Wow, I used DuckDB in my last job, and have to say it was impressive for its speed. Now it's more useful than ever.

xdkyx 9 hours ago

Does it work as fast with more complicated queries with joins/havings and large tables?

wodenokoto 12 hours ago

Will this be available in duckdb -ui ?

Is mother duck editor features available on-prem? My understanding is that mother duck is a data warehouse sass.

  • 1egg0myegg0 12 hours ago

    It is already available in the local DuckDB UI! Let us know what you think!

    -Customer software engineer at MotherDuck

    • ukuina 12 hours ago

      Does local DuckDB UI work without an internet connection?

      • wodenokoto 9 hours ago

        I’m pretty sure it doesn’t. My understanding is it gets downloaded at startup and then runs offline.

        Kinda like regex101, draw.io or excalidraw.

jwilber 8 hours ago

Amazing work. Motherduck and the duckdb ecosystem have done a great job of gathering talented engineers with great taste. Craftsmanship may be the word I’m looking for - I always look forward to their releases.

I spent the first two quarters of 2024 working on observability for a build-the-plane-as-you-fly-it style project. I can’t express how useful the cte preview would have been for debugging.

potatohead24 12 hours ago

It's neat but the CTE selection bit errors out more often than not & erroneously selects more than the current CTE

  • hamilton 11 hours ago

    Can you say more? Where does it error out? Sounds like a bug; if you could post an example query, I bet we can fix that.

gitroom 5 hours ago

honestly this kind of instant feedback wouldve saved me tons of headaches in the past - you think all these layers of tooling are making sql beginners pick it up faster or just overwhelming them?

Vaslo 10 hours ago

I moved from pandas and SQLite to polars and DuckDB. Such an improvement in these new tools.

porridgeraisin 9 hours ago

This is just so good. I wish redash had this...

makotech221 12 hours ago

Delete From dbo.users w...

(129304 rows affected)

  • CurtHagenlocher 12 hours ago

    The blog specifically says that they're getting the SQL AST so presumably they would not execute something like a DELETE.

    • hamilton 12 hours ago

      Correct. We only enable fast previews for SELECT statements, which is the actual hard problem. This said, at some point we're likely to also add support for previewing a CTAS before you actually run it.

      • buremba 10 hours ago

        I remember your demos of visualizing the CTEs of a huge query in the editor. I'm looking forward to trying it!

    • makotech221 12 hours ago

      Cool. Now, there's this thing called a joke...

ltbarcly3 12 hours ago

This is such a bizarre feature.

  • thenaturalist 11 hours ago

    On first glance possibly, on second glance not at all.

    First, repeat data analyst queries are a usage driver in SQL DBs. Think iterating the code and executing again.

    Another huge factor in the same vein is running dev pipelines with limited data to validate a change works when modelling complex data.

    This is currently a FE feature, but underneath lies effective caching.

    The underlying tech is driving down usage cost which is a big thing for data practitioners.

  • hamilton 12 hours ago

    What about it is bizarre?

    • pixl97 11 hours ago

      It's probably different for duckdb, but from something like Microsoft SQL tossing off these random queries at a database of any size could have some weird performance impacts.
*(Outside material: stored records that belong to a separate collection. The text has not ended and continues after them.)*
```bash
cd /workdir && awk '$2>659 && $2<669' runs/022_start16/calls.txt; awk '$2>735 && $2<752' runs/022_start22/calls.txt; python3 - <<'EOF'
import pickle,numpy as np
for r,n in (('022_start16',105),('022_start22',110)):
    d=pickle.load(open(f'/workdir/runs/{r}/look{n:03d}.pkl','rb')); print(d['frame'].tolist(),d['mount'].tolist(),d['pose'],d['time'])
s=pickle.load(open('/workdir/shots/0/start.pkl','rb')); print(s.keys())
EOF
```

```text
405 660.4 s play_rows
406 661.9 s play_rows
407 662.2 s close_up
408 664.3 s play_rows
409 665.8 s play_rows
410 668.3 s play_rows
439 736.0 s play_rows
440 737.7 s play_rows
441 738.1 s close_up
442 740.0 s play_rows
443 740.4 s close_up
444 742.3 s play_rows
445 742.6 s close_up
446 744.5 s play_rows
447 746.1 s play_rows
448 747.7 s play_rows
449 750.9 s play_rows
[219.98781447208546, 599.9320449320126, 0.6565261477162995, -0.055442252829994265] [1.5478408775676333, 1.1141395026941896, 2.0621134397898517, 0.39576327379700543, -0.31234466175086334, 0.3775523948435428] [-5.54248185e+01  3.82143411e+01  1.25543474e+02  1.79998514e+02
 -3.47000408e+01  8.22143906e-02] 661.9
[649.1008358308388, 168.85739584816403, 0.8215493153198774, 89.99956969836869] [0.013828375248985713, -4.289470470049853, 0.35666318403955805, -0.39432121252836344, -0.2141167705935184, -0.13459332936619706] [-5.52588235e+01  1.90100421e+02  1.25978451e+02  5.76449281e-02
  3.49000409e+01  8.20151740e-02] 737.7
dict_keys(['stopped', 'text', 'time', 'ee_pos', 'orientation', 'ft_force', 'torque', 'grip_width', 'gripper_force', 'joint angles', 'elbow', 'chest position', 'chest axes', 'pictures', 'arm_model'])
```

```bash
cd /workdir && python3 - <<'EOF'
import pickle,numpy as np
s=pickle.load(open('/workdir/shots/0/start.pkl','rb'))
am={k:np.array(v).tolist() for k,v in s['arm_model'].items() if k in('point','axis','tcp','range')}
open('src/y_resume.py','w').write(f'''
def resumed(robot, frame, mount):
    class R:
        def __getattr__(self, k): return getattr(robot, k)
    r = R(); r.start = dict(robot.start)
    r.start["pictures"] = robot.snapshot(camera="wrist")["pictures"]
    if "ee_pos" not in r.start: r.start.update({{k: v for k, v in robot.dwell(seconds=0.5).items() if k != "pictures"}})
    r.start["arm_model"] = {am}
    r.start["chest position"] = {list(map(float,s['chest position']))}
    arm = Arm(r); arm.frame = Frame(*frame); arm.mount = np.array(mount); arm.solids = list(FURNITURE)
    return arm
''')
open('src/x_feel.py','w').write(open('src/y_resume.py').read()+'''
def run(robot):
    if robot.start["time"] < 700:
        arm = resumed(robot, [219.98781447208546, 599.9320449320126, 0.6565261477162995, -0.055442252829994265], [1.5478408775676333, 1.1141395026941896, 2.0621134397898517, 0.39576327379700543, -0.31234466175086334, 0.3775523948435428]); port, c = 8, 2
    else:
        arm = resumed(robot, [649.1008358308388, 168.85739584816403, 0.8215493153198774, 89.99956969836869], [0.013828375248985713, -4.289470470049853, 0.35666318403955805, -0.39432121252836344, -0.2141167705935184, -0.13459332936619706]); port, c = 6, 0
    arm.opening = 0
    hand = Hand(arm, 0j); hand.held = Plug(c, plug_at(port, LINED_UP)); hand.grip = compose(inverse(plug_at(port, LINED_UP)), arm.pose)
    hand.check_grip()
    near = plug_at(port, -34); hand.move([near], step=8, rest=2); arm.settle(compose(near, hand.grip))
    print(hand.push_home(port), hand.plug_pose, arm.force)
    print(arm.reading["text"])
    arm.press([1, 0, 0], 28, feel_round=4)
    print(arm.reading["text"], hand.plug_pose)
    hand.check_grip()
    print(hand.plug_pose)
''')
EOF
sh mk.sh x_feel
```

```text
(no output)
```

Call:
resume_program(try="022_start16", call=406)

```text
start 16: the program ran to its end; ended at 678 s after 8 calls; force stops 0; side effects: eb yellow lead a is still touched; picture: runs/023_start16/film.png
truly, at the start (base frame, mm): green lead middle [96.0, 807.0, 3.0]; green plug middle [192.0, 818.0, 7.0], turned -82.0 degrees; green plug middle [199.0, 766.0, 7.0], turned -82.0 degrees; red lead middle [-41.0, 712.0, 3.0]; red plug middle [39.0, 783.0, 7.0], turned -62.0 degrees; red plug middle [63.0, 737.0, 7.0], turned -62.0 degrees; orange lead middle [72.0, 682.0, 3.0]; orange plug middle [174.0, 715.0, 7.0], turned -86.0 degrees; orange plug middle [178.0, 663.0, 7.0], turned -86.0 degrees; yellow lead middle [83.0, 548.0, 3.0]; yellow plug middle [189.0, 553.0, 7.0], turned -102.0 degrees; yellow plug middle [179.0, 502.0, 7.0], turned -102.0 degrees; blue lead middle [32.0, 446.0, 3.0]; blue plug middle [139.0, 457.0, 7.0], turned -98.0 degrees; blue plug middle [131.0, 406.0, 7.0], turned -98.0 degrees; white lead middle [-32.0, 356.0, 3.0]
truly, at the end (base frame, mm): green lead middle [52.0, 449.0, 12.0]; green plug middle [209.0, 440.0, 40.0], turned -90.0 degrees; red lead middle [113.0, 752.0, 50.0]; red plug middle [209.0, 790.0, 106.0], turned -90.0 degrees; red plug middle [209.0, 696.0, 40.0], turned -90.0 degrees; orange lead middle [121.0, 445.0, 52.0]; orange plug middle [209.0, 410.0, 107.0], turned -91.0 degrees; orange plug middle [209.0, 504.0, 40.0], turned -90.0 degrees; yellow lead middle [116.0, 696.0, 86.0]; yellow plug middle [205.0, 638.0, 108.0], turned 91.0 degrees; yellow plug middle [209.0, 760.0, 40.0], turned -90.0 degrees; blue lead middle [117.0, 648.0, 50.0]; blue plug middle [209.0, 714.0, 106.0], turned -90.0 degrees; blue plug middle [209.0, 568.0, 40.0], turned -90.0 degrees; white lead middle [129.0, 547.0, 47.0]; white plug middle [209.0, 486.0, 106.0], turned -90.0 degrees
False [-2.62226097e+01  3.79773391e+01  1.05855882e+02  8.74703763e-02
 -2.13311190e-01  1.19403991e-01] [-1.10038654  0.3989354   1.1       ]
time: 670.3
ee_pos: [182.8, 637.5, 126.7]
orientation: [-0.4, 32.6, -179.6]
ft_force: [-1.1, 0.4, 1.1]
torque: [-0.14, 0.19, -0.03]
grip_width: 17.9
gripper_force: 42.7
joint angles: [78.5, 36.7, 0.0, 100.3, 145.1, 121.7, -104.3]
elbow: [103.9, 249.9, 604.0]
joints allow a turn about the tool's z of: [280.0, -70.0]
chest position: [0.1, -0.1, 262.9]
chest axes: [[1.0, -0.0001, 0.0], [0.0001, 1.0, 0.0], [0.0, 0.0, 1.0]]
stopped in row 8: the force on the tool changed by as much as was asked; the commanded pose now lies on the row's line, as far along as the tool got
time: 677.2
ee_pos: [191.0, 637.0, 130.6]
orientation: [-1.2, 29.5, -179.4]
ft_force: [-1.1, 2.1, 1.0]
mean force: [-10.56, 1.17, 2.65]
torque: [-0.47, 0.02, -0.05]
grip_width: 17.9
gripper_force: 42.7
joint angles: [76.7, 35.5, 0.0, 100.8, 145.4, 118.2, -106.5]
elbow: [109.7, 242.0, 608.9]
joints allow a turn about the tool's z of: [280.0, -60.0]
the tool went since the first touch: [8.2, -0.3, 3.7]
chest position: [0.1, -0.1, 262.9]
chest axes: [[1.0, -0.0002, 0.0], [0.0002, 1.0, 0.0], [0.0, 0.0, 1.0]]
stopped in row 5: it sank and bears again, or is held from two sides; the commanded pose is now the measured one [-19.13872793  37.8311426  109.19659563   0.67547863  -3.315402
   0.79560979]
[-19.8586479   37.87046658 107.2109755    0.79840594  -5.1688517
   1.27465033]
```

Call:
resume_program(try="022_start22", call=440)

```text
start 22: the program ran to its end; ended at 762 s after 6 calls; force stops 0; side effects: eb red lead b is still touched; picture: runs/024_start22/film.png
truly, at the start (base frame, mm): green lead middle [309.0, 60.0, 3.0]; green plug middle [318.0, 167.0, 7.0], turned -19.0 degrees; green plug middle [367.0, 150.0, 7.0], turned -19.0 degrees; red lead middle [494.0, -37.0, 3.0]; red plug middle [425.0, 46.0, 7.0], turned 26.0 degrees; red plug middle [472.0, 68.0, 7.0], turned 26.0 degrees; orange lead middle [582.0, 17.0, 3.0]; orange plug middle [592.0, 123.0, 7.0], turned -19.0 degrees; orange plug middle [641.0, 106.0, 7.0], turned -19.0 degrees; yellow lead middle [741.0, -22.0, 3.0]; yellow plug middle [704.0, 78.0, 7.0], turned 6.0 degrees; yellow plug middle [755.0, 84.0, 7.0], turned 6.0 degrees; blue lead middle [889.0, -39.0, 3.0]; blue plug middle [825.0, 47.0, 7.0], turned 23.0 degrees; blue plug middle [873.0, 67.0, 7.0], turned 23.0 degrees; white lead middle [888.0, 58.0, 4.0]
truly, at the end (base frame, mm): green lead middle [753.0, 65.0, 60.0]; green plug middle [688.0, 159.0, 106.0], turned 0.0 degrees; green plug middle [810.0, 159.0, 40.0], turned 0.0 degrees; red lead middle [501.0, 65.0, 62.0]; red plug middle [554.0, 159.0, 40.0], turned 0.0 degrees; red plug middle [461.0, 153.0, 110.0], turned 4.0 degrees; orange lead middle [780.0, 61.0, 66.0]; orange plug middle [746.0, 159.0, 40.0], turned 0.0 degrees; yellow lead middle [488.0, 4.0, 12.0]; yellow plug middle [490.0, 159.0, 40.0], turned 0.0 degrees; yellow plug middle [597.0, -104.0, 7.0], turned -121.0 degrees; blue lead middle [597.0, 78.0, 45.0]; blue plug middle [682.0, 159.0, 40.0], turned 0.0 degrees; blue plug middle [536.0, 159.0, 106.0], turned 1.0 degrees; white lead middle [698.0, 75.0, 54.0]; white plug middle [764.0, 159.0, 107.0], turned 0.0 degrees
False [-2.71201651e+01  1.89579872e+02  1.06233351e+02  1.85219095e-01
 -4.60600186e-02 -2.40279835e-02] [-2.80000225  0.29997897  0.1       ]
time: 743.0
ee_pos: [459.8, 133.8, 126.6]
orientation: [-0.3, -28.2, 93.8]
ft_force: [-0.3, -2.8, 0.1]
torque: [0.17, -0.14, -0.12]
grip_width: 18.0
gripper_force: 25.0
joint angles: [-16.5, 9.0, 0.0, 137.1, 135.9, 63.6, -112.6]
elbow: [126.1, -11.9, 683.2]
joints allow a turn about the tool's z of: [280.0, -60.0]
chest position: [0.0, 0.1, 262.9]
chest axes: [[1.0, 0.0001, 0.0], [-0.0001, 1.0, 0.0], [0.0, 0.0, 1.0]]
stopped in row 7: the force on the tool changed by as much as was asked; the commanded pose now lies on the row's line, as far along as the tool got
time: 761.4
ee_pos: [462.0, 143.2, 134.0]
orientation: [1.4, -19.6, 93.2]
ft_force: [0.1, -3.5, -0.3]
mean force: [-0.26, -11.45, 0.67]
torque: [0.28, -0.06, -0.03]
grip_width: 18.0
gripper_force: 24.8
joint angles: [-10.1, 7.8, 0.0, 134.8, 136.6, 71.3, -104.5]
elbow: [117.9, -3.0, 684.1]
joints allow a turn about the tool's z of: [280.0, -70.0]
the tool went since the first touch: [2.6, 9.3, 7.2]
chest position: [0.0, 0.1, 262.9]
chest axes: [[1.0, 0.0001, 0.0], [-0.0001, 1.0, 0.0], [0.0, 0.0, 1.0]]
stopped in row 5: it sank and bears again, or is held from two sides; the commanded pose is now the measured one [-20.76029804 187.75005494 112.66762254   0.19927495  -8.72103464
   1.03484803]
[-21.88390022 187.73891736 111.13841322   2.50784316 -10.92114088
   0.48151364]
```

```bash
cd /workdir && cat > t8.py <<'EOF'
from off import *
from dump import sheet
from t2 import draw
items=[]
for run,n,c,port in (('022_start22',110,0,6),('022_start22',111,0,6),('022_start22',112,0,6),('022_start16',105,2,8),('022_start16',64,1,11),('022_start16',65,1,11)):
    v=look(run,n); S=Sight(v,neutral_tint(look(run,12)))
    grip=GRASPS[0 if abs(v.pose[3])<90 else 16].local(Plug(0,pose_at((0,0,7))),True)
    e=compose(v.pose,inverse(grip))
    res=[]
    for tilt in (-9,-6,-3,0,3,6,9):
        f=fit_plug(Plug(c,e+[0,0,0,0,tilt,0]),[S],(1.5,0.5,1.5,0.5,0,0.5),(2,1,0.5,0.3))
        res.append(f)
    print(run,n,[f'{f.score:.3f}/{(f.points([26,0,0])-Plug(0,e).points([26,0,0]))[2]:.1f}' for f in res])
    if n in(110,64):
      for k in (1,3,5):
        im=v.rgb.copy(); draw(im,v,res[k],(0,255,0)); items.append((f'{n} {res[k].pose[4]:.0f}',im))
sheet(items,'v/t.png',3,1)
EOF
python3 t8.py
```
For example statistics on columns you don't want them on, unindexed queries with slow performance, temp tables being dumped out to disk, etc.

      • hamilton 10 hours ago

        I agree; one thing that is neat about Instant SQL is for many reasons, you can't do this with in any other DBMS. You really need DuckDB's specific architecture and ergonomics.

sannysanoff 13 hours ago

Please finally add q language with proper integration to your tables so that our precious q-SQL is available there. Stop reinventing the wheel, let's at least catch up to the previous generation (in terms of convenience). Make the final step.